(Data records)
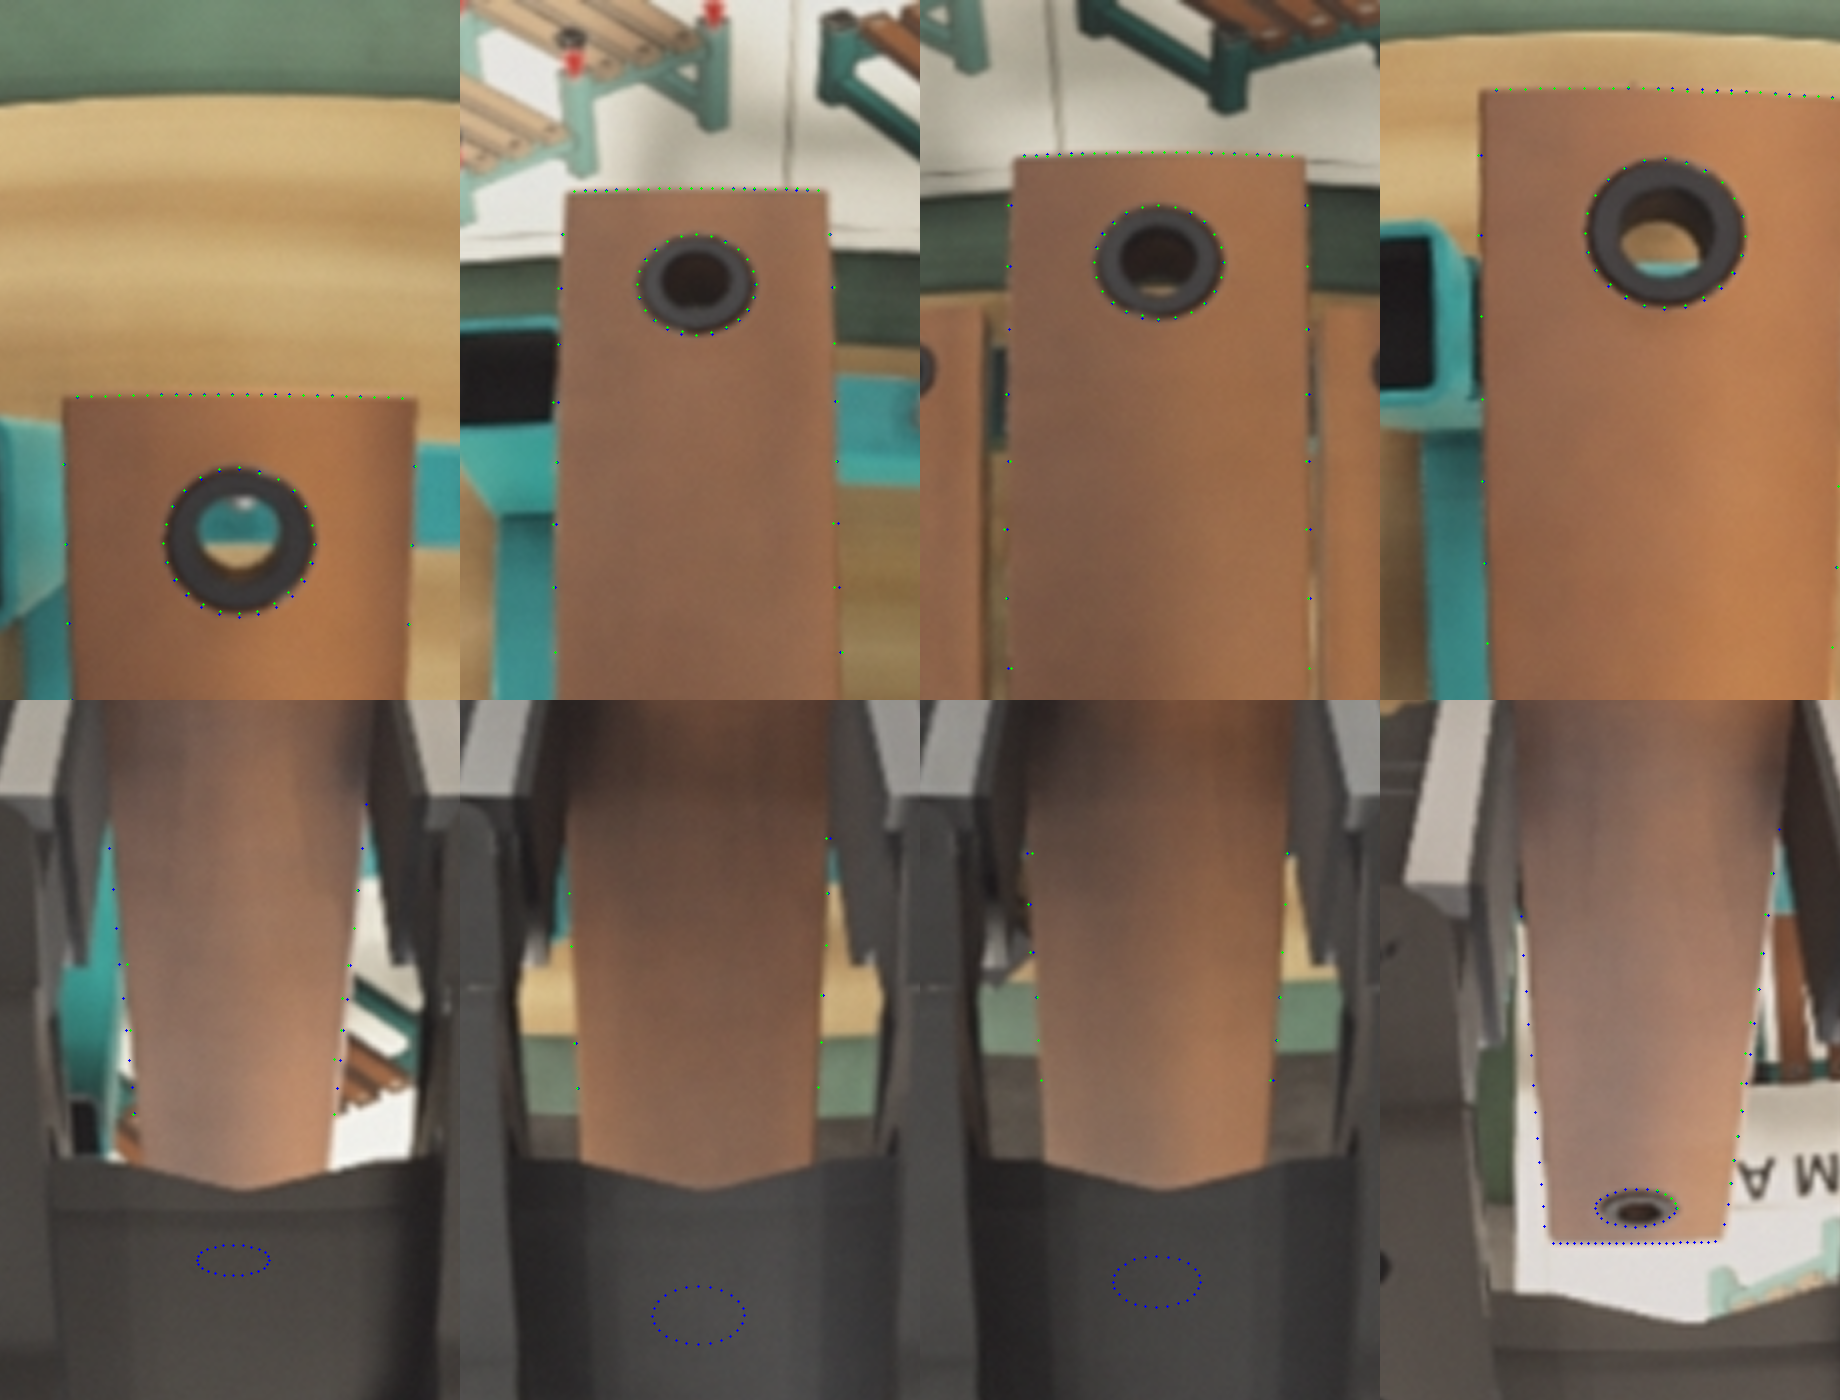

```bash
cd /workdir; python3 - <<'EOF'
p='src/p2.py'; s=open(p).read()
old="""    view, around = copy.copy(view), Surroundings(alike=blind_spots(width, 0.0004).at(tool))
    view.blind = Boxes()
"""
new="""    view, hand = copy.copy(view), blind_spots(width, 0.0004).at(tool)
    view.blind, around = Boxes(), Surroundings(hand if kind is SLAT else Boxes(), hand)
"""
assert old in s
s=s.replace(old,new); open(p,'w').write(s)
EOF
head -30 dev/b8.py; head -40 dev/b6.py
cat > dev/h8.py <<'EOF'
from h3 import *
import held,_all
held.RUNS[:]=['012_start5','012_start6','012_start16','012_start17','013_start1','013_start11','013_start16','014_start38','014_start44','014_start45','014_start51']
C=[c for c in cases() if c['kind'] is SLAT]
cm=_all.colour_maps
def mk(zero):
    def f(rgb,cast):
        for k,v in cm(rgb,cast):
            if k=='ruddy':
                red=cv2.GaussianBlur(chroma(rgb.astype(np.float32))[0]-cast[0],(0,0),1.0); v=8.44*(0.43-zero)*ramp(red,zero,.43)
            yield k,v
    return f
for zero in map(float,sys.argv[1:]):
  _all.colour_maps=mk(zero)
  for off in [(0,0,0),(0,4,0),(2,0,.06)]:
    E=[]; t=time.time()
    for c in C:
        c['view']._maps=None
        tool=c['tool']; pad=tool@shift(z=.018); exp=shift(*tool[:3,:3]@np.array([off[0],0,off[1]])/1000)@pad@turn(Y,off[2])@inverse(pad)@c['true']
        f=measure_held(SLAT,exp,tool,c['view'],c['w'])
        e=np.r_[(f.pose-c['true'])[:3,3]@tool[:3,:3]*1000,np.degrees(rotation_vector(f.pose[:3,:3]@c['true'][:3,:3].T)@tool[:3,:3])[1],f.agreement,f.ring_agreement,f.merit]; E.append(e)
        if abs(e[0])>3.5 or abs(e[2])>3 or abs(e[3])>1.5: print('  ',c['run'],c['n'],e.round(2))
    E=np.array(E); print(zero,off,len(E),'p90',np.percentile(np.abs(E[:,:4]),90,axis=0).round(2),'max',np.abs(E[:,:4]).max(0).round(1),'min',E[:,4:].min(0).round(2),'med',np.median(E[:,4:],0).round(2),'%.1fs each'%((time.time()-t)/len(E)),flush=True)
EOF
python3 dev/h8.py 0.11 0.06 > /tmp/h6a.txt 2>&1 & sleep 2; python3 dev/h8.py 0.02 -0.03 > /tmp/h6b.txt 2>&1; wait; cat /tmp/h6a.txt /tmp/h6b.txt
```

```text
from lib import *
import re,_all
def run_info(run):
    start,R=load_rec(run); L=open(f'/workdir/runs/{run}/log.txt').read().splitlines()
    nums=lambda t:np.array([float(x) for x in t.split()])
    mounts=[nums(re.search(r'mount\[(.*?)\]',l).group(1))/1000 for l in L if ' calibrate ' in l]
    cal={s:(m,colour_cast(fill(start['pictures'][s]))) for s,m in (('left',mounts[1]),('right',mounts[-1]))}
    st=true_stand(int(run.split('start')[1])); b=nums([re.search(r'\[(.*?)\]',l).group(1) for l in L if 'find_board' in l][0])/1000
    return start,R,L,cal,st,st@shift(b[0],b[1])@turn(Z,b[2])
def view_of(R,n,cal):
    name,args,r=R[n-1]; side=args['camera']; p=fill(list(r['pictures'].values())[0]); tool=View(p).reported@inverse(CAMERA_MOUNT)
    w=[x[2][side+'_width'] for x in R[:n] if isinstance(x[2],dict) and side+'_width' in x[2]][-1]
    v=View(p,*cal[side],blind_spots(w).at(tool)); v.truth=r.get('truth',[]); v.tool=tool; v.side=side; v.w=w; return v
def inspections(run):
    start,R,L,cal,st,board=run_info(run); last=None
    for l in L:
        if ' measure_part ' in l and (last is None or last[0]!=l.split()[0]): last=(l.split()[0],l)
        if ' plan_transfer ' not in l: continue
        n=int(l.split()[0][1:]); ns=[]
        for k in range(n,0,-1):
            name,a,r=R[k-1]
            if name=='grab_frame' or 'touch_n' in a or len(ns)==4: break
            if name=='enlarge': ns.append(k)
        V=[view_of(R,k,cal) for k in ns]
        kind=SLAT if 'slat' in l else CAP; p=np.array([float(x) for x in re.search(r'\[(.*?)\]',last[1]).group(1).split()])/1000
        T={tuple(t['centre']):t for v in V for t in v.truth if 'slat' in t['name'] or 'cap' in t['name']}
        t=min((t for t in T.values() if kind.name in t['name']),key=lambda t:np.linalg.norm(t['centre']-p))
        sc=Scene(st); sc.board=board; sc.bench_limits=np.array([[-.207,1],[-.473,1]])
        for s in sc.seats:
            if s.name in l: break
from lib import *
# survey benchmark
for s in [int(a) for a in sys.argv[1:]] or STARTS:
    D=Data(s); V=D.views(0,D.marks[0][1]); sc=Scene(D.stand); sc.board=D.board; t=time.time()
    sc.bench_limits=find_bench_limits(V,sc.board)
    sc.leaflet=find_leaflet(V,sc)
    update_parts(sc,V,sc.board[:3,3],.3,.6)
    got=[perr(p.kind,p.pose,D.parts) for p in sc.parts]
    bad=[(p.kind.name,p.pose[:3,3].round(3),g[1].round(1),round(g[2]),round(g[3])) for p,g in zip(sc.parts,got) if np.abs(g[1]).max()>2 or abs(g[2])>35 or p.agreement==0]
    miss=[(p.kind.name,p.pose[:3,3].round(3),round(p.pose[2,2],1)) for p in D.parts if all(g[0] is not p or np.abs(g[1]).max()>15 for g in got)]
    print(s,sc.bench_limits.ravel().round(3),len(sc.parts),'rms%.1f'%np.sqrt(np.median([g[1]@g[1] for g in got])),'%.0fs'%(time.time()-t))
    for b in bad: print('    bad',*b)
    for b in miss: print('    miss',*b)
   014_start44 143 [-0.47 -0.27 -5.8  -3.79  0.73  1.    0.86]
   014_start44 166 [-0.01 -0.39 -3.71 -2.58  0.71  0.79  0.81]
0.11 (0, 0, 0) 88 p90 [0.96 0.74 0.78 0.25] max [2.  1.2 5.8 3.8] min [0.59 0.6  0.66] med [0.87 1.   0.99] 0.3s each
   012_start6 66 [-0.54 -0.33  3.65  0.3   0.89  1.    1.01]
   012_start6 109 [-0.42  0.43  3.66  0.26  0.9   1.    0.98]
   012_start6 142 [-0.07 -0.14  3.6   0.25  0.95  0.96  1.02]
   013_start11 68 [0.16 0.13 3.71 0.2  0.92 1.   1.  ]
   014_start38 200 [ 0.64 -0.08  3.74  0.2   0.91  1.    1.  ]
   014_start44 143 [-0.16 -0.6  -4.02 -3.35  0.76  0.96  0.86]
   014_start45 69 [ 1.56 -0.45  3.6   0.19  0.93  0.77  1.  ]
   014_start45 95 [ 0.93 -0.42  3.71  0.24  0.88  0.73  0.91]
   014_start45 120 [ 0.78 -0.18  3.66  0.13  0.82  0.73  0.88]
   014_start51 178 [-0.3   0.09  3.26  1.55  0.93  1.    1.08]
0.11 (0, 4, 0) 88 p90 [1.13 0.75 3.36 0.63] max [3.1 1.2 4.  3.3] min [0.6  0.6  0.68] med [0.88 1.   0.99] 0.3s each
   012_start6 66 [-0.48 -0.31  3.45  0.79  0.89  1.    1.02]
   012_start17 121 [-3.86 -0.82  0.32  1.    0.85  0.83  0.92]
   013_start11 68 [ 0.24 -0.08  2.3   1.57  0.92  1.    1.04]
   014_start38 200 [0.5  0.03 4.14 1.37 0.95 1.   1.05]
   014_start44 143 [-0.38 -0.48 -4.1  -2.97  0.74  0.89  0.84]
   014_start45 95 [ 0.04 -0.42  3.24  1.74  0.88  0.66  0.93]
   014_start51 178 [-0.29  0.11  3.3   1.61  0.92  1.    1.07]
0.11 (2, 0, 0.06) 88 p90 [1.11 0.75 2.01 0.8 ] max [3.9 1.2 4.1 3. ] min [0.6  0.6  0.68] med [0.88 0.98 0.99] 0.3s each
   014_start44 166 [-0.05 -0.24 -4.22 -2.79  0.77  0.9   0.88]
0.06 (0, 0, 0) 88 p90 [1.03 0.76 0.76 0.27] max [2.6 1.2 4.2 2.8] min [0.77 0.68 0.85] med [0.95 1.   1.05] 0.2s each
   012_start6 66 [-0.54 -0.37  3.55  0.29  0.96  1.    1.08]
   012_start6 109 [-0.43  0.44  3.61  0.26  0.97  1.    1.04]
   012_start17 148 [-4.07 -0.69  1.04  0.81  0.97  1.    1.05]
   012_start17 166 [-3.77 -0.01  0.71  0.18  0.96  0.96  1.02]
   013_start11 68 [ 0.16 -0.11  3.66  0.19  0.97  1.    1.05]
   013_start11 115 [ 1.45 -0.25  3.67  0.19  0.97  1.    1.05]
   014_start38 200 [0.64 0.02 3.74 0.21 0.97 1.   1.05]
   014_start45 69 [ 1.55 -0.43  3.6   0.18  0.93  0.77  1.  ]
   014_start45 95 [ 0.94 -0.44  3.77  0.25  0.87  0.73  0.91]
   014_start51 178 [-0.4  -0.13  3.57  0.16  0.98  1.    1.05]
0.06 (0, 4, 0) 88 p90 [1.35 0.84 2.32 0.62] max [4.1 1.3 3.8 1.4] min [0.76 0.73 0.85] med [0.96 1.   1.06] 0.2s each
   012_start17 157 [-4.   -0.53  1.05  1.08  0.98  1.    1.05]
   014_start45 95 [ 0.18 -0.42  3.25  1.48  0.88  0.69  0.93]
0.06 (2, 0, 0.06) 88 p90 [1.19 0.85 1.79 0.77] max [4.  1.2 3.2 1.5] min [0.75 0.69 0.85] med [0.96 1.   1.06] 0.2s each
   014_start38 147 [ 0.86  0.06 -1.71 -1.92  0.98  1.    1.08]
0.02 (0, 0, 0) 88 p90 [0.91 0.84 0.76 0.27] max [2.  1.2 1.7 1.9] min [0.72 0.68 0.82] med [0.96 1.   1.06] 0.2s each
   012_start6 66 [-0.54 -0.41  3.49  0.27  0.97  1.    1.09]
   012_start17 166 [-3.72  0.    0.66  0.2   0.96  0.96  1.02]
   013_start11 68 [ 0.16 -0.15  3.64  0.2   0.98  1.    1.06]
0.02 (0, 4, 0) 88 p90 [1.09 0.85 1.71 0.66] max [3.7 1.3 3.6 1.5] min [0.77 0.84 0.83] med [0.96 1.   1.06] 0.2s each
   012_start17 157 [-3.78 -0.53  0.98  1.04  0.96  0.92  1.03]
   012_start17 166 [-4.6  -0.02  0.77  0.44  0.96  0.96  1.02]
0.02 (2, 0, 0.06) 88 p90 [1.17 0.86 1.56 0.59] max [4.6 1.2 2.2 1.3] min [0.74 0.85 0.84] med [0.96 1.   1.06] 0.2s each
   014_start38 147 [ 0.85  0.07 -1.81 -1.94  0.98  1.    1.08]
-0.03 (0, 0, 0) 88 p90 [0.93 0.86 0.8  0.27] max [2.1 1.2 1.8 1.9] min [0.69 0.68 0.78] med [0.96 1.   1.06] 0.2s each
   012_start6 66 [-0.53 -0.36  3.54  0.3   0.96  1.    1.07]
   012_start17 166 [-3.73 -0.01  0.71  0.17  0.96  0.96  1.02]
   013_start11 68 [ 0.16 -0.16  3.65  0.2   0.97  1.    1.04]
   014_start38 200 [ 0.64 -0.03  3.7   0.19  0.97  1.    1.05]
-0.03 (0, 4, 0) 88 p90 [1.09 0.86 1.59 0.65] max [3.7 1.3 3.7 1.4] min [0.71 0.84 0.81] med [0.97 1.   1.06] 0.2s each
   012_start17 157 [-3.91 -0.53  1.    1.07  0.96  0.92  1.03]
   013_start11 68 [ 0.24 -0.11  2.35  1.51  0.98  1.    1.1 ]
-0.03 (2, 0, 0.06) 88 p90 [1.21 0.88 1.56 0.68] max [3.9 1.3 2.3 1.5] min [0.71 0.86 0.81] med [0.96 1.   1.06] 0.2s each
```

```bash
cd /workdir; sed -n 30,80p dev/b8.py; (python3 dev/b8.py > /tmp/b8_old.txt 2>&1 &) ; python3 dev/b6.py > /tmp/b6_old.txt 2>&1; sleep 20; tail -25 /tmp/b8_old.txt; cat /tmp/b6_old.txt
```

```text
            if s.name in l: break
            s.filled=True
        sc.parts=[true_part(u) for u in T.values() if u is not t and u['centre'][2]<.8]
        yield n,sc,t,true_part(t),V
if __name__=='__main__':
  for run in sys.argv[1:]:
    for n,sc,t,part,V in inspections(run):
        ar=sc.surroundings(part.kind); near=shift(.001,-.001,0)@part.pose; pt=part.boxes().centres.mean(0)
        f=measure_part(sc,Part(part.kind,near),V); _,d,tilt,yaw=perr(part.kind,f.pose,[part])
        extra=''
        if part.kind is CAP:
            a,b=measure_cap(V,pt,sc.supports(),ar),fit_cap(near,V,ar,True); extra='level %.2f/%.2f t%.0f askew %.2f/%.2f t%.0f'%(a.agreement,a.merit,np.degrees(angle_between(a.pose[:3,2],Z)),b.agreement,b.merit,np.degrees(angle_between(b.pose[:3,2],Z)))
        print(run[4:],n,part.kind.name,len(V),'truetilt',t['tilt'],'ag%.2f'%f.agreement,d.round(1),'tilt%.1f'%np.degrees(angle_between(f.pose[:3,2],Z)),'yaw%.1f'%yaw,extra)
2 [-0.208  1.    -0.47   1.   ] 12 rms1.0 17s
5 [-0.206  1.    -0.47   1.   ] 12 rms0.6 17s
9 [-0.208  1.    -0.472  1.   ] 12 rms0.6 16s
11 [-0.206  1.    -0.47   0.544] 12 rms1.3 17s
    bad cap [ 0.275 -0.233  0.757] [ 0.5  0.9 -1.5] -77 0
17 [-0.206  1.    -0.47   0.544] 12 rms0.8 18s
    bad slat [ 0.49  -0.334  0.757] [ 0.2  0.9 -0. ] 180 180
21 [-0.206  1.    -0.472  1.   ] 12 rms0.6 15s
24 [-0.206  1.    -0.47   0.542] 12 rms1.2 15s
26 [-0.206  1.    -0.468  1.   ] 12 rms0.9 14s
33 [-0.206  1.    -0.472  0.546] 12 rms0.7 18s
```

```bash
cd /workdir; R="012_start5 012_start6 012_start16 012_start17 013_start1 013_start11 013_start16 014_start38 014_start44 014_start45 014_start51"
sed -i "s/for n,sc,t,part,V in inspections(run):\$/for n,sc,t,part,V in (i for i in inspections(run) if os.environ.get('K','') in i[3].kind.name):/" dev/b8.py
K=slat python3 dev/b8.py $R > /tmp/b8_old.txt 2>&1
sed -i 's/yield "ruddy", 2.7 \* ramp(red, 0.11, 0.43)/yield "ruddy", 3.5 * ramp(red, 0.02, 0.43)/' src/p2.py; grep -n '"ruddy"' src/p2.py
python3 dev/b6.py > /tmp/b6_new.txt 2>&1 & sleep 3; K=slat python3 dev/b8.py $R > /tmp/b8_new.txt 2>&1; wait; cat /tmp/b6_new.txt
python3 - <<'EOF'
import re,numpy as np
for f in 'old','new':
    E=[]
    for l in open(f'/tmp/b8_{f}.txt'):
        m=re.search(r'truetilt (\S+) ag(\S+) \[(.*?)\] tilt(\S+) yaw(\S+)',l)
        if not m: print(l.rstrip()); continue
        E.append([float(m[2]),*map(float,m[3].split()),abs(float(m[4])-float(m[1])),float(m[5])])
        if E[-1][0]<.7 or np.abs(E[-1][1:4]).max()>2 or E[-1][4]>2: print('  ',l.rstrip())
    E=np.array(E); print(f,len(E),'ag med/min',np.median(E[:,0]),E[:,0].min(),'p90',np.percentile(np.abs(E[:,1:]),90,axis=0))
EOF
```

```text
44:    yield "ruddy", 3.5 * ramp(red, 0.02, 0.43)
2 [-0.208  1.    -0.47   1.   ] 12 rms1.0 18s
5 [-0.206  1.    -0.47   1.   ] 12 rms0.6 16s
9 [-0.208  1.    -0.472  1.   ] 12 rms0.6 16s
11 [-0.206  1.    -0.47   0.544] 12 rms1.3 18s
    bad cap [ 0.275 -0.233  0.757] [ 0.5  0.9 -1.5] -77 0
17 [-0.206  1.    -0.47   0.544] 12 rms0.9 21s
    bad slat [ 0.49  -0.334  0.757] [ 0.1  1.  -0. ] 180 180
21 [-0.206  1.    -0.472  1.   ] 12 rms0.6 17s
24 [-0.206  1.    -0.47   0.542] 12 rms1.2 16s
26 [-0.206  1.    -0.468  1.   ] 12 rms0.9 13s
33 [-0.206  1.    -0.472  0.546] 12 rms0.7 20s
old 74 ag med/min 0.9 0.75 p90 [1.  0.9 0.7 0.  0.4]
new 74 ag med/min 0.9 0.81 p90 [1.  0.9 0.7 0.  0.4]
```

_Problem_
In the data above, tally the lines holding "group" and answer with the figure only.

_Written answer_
3